MAT603Tutorial in Mathematics
1 credits | Pre-requisite: MAT601
Topics selected from recent literature on mathematics are studied in depth. Students will be responsible for presenting selected topics from the current scientific literature. They will be graded on relevance, critical analysis and presentation.
Capstone
Mission
The goal of the Master's program in mathematics is to educate each student in the foundations of advanced mathematics. In general, a student in the Master's program will fall into one of three categories: wishing to work in the private sector, wishing to teach mathematics in a school, or wishing to continue into a Ph.D. program in mathematics.
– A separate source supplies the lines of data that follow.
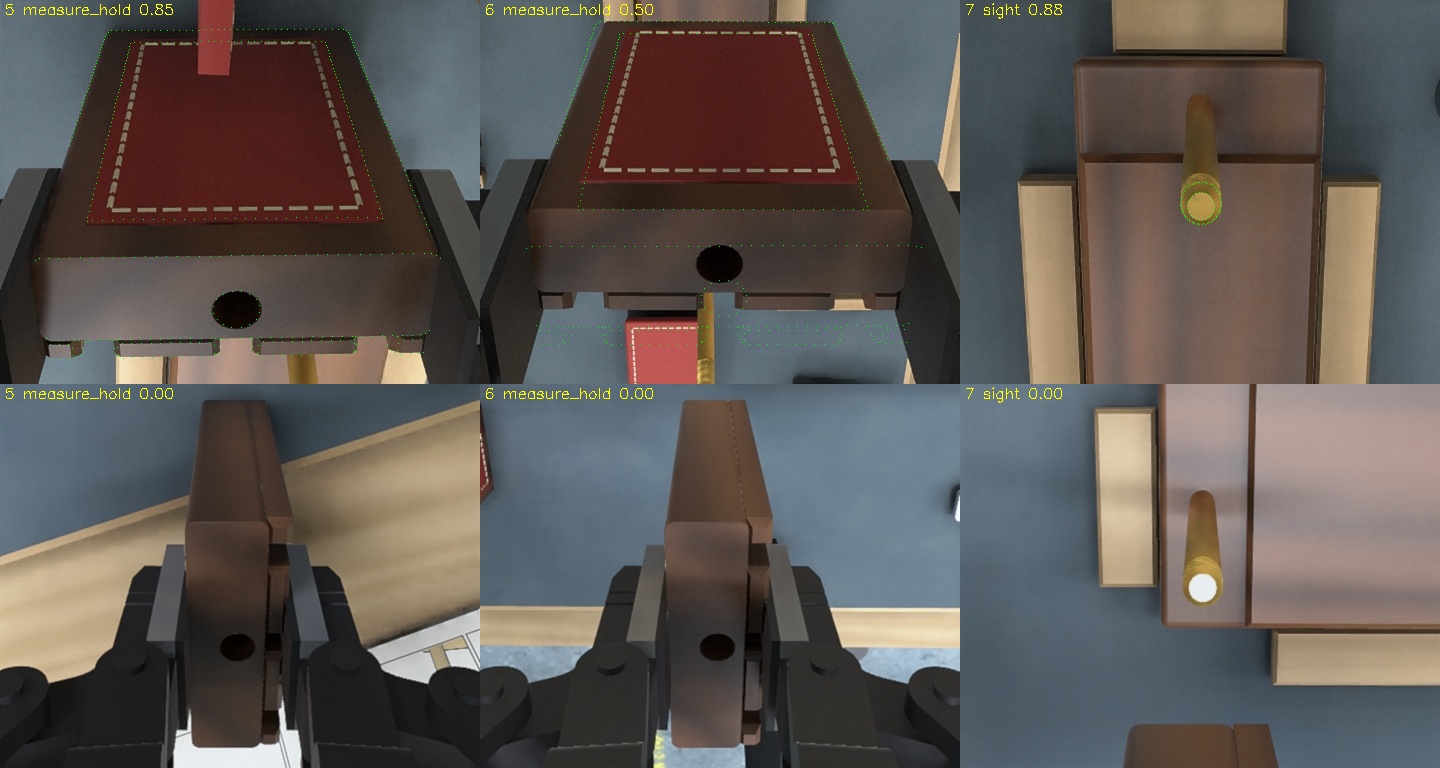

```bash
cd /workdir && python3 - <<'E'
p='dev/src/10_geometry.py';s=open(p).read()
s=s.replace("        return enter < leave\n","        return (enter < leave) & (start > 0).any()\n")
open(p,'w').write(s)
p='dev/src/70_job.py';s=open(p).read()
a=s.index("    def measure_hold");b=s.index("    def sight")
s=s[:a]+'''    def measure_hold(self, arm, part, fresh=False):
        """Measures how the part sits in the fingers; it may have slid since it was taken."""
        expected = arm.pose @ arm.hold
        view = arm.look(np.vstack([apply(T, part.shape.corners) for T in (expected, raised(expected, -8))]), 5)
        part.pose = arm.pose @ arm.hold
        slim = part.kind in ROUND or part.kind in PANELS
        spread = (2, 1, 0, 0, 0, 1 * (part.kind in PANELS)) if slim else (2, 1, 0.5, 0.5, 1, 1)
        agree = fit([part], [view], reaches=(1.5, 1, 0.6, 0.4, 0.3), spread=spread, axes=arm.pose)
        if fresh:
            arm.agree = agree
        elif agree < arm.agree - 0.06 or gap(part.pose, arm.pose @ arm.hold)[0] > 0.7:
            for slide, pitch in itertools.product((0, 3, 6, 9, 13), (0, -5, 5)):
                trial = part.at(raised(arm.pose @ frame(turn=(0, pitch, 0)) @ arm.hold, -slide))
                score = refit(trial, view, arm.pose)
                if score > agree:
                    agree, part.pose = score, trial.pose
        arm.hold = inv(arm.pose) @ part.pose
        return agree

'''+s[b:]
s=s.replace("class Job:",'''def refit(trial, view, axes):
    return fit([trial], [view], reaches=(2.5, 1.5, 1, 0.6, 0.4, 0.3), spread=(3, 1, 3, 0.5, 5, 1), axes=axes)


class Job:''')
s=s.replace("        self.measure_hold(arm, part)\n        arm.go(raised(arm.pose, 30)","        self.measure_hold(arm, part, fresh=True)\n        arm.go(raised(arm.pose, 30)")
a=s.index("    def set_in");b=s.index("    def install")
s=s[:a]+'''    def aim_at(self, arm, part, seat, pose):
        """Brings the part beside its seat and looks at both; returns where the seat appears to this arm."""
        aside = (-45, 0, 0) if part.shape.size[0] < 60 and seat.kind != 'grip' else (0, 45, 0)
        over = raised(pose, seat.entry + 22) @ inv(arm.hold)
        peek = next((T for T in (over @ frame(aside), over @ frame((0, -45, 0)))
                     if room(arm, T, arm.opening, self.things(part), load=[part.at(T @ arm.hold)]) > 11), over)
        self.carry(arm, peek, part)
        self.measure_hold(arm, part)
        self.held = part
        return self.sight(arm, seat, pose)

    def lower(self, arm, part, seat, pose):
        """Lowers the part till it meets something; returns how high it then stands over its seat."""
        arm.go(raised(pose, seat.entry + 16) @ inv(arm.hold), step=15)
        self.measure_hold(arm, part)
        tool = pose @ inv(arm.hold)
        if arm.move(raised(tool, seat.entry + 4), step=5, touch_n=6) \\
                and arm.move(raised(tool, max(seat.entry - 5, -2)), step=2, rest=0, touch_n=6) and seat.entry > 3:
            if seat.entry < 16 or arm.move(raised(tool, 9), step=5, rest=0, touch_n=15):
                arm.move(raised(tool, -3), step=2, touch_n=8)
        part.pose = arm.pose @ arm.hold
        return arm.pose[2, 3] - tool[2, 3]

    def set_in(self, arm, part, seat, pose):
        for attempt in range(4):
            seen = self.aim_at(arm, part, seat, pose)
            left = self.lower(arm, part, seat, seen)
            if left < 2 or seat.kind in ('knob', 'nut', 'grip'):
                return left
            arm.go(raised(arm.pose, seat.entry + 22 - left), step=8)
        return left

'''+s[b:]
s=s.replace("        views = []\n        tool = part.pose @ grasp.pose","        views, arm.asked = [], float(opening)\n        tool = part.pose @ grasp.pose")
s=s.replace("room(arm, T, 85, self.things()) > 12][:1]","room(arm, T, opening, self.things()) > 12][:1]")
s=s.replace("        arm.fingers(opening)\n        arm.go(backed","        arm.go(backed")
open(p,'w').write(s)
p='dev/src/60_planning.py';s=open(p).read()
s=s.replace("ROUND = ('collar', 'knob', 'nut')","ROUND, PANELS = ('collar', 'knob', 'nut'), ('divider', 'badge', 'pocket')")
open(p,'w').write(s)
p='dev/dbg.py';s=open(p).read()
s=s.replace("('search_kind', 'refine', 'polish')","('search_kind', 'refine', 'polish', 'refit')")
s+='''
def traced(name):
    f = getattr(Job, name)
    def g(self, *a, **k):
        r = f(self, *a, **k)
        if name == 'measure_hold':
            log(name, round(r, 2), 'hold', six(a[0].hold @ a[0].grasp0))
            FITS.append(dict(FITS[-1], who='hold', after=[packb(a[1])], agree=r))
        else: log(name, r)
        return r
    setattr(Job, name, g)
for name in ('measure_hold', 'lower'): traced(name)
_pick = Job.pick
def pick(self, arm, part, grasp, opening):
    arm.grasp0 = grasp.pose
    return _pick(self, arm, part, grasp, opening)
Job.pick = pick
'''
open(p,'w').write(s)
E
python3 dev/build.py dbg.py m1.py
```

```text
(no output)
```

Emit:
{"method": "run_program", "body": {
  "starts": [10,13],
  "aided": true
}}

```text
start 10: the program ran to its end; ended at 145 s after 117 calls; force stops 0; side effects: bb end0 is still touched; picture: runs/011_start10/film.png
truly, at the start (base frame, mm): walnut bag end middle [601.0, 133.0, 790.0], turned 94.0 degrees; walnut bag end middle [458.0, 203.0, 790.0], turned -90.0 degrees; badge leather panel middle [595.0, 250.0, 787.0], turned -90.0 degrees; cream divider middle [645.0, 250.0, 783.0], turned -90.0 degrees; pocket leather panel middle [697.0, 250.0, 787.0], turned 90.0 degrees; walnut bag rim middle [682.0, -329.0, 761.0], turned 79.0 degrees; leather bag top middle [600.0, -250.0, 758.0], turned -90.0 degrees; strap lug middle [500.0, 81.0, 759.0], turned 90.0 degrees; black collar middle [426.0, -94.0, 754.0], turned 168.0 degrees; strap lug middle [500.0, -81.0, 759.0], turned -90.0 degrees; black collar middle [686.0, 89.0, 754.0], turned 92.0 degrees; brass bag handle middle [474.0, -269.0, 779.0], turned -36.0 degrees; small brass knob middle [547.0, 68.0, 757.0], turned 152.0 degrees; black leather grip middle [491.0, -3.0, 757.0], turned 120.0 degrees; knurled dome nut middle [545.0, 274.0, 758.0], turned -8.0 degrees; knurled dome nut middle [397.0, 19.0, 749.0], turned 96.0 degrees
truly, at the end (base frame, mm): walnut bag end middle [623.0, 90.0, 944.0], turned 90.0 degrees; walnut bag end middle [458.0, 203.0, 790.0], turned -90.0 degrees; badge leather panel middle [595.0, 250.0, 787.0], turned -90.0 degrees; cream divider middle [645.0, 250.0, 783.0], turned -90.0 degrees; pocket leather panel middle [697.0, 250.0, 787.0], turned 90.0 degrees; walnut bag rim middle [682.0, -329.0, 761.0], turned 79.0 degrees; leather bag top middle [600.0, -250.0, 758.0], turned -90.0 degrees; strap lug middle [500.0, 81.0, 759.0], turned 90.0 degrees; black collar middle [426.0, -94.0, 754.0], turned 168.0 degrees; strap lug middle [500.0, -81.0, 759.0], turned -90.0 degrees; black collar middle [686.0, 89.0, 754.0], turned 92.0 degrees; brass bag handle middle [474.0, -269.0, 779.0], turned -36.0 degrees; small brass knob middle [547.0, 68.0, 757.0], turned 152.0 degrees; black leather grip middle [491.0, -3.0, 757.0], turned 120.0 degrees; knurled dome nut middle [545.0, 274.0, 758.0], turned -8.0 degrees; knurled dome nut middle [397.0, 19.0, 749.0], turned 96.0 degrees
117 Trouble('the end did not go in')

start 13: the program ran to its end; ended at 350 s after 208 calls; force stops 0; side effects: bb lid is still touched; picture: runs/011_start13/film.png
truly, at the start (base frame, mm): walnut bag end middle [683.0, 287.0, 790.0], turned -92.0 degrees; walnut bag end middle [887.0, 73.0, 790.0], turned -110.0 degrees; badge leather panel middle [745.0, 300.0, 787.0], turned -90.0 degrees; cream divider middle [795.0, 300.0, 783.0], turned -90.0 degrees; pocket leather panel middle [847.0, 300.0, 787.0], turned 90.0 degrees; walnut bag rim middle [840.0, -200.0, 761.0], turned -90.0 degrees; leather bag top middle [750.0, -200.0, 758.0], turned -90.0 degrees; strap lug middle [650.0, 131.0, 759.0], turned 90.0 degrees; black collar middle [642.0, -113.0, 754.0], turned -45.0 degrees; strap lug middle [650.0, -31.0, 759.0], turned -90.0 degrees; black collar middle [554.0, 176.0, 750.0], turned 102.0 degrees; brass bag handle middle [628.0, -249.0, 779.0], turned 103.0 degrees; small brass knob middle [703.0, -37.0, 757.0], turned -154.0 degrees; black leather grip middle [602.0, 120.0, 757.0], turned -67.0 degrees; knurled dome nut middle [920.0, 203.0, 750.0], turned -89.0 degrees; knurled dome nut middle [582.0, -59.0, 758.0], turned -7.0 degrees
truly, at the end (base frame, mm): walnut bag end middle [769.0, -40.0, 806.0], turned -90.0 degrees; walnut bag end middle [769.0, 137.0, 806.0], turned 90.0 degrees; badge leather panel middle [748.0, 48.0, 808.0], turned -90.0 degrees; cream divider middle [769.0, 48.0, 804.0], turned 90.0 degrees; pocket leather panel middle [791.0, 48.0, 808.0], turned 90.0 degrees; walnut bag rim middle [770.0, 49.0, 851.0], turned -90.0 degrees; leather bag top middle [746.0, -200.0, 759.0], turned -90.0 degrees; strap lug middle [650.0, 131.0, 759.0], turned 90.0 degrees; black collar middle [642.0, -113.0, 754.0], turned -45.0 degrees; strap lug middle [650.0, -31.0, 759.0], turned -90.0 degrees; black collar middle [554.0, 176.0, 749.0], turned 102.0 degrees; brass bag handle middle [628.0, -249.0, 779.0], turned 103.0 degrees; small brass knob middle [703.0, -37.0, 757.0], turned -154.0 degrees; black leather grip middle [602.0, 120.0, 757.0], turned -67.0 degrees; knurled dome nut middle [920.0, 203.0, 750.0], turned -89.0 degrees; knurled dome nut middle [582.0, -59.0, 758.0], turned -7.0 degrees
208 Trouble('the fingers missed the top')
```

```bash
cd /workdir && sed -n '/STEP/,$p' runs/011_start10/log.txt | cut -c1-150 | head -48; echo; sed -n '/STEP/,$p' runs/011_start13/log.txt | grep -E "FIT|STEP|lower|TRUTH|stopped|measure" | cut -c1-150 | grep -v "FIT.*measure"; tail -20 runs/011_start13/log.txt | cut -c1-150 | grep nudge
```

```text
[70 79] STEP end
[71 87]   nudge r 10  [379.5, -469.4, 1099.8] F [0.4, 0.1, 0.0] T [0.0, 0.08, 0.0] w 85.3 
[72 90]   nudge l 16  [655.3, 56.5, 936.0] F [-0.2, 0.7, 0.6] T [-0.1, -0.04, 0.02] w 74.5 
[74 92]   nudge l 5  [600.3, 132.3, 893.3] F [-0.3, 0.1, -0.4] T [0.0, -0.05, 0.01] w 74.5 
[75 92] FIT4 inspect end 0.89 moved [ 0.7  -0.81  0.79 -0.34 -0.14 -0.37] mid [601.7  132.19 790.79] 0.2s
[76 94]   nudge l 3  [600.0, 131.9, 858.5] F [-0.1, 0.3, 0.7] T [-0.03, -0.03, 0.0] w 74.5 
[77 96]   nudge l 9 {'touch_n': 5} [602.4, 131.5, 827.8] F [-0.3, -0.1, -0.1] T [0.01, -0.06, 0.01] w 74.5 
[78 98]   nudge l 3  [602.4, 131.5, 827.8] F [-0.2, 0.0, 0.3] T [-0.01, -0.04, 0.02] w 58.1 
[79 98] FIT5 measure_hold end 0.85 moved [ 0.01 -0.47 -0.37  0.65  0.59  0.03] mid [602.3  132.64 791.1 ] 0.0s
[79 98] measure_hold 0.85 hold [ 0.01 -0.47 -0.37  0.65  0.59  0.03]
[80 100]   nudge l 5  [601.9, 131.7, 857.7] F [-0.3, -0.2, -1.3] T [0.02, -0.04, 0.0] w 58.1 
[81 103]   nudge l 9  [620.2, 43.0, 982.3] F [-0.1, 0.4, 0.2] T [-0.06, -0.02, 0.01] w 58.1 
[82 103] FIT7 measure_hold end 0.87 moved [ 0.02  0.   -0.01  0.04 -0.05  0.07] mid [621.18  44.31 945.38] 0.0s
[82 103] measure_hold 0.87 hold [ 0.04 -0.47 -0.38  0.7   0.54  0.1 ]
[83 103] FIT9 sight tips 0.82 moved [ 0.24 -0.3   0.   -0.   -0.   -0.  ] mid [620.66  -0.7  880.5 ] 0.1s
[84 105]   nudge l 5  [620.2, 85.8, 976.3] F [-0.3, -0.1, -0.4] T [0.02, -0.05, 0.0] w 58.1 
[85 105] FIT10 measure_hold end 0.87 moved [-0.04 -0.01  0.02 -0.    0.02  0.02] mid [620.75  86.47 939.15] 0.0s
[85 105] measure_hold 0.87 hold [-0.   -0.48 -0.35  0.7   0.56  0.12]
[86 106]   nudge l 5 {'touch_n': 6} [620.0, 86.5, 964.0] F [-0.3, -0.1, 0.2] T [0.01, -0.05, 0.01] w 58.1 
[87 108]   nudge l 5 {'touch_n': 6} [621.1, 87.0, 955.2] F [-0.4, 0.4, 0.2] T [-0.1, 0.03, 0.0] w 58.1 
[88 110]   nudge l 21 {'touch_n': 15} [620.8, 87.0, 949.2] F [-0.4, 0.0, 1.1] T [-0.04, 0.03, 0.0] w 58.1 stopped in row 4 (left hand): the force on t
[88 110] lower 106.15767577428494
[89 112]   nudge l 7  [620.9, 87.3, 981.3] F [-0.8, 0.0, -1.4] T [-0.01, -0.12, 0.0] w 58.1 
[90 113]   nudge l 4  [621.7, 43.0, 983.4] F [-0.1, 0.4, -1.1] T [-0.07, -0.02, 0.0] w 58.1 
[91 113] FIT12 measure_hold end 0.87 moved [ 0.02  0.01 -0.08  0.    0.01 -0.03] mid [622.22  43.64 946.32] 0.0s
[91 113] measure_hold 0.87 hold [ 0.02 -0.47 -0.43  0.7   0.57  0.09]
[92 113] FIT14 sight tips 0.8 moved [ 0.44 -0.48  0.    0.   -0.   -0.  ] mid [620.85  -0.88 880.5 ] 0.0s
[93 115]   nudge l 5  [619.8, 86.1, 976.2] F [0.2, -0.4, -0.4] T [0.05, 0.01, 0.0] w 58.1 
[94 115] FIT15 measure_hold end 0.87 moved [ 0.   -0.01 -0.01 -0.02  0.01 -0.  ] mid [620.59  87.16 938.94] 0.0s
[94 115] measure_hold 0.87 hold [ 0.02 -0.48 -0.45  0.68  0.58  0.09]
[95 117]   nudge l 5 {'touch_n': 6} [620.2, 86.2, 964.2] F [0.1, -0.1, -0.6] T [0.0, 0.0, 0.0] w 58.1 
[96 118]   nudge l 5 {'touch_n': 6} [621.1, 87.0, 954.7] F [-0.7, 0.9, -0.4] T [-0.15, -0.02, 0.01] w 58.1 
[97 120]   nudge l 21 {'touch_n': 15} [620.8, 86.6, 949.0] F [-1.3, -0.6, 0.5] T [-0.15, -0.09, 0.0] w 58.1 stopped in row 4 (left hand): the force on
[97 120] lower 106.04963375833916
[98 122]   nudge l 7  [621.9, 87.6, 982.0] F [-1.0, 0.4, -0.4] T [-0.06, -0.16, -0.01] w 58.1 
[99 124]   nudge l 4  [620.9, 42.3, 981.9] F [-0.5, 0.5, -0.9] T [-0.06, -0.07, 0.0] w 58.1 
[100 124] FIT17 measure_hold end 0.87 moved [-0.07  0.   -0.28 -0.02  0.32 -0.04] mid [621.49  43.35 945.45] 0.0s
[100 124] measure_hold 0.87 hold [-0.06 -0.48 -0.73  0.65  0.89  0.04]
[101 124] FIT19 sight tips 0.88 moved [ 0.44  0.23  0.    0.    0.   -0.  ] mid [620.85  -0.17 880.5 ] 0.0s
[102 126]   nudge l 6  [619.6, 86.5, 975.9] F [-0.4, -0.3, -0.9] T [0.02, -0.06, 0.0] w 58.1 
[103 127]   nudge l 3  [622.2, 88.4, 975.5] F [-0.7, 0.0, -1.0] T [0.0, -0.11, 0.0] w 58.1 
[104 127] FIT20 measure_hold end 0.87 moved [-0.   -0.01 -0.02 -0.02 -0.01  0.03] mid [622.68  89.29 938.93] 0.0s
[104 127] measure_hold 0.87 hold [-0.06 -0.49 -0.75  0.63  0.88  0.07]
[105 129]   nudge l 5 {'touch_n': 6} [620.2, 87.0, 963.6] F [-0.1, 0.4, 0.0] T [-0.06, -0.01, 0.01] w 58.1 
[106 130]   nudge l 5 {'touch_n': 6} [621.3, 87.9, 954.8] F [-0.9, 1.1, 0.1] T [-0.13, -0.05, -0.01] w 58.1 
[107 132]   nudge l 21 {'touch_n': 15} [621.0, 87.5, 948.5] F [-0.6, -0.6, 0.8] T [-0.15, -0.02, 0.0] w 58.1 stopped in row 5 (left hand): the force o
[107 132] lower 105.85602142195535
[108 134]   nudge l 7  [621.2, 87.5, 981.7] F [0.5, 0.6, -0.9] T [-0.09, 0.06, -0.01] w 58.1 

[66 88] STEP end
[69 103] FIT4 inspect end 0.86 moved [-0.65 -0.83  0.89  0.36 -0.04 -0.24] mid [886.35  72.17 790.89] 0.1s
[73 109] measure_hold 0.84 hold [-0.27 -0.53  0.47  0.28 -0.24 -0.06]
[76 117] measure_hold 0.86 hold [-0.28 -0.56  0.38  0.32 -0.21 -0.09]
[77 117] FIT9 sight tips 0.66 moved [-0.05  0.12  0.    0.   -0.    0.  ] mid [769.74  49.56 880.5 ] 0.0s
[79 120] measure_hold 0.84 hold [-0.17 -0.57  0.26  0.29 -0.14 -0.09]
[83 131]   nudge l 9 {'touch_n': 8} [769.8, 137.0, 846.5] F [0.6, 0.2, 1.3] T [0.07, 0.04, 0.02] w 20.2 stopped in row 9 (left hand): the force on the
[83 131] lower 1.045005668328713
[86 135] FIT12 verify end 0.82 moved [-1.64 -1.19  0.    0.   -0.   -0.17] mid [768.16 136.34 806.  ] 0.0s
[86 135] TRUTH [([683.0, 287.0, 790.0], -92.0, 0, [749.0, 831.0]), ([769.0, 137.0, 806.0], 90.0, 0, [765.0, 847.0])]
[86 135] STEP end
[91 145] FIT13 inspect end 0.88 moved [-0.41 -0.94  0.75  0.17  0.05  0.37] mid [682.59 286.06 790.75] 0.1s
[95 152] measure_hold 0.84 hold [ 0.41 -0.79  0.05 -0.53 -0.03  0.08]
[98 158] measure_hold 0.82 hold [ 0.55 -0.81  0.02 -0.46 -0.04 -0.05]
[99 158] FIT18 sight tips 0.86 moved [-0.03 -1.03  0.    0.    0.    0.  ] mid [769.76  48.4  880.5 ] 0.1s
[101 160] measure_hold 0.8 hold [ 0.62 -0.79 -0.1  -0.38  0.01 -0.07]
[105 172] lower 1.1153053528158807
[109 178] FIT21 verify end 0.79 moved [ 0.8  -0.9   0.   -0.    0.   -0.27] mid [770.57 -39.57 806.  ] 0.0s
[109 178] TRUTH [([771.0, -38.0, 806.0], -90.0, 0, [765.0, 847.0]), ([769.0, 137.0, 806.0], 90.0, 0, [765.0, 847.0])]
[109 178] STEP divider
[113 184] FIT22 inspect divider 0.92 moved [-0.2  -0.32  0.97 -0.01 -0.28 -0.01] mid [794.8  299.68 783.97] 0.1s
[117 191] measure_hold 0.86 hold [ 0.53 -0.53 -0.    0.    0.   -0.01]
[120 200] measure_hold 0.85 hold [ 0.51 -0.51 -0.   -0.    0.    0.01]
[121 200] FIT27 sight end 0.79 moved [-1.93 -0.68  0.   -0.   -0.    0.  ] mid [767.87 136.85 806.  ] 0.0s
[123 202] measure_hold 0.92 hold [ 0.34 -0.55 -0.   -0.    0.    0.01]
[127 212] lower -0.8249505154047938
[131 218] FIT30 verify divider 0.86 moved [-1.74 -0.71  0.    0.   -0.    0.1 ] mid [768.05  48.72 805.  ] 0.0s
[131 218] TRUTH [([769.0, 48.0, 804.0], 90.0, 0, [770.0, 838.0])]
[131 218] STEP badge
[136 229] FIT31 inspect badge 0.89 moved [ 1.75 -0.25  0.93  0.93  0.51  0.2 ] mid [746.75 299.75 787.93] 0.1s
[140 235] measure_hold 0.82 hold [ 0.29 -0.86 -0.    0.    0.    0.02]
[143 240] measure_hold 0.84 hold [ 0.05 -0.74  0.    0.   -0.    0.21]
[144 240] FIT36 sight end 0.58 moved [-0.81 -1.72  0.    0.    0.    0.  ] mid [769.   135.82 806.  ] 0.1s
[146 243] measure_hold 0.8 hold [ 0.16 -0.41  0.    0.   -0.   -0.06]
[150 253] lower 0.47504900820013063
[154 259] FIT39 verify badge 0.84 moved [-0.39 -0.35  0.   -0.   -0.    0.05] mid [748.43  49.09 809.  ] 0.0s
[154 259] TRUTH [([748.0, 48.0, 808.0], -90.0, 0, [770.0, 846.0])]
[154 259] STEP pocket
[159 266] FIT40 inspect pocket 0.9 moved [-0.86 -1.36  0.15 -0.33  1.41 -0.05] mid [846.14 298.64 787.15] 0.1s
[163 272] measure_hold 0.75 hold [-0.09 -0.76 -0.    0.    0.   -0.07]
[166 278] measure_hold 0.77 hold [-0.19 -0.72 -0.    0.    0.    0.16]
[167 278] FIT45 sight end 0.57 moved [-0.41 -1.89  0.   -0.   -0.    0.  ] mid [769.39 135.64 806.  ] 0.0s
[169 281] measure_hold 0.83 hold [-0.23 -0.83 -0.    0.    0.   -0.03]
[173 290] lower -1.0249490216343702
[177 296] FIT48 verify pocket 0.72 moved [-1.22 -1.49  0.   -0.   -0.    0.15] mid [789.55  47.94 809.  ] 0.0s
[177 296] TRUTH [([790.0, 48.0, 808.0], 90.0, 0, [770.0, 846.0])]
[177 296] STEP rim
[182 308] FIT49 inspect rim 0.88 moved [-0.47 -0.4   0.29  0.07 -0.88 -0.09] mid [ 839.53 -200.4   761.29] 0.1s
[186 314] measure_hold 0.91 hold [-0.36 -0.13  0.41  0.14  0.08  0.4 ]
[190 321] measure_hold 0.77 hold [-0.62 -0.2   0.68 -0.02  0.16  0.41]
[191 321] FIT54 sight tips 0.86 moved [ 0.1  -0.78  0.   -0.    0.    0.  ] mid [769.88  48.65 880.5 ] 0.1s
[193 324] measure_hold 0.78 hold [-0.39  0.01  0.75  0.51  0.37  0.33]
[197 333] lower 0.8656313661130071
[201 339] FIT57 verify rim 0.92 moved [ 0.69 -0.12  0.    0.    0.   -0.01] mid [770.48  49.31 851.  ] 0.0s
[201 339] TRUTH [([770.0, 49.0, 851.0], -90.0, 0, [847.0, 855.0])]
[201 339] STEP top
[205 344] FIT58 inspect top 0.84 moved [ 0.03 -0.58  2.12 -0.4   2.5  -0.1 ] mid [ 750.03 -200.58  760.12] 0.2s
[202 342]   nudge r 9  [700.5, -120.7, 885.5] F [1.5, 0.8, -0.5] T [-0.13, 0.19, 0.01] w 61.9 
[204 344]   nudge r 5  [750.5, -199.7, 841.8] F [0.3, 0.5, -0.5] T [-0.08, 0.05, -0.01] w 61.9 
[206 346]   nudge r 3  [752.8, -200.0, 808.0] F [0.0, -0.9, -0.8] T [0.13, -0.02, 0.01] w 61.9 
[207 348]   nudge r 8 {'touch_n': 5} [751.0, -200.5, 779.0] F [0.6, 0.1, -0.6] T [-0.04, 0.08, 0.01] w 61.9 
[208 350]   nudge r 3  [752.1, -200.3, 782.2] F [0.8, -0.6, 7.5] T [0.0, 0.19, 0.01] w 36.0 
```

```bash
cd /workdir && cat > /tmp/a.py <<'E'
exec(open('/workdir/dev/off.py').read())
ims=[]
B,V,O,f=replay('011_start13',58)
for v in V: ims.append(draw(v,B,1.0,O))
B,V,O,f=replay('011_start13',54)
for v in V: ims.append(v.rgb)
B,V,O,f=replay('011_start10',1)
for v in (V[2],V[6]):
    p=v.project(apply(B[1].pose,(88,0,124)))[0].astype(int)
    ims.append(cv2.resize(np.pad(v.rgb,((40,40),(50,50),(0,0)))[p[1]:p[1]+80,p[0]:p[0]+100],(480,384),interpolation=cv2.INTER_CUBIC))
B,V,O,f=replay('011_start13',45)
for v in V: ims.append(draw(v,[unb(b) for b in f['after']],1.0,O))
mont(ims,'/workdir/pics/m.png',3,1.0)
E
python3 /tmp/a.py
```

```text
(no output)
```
Program Educational Objectives
1. Graduates will present a deep knowledge in the different fields of theoretical and applied mathematics.
2. Graduates will develop a mathematical logic that could be applied for problem modeling and solving in different areas of interest.
3. Graduates will acquire a vast scientific methodological approach to tackle mathematical research problems responding to the needs of different scientific fields.
Program Outcomes
a. Students will simulate problems in the advanced areas of numerical analysis.
b. Model problems in the areas of functional analysis.
c. Solve problems in the advanced areas of algebra.
d. Understand the concepts of stochastic processes.
e. Apply computer knowledge to solve numerical problems.
f. Acquire the necessary knowledge in scientific research.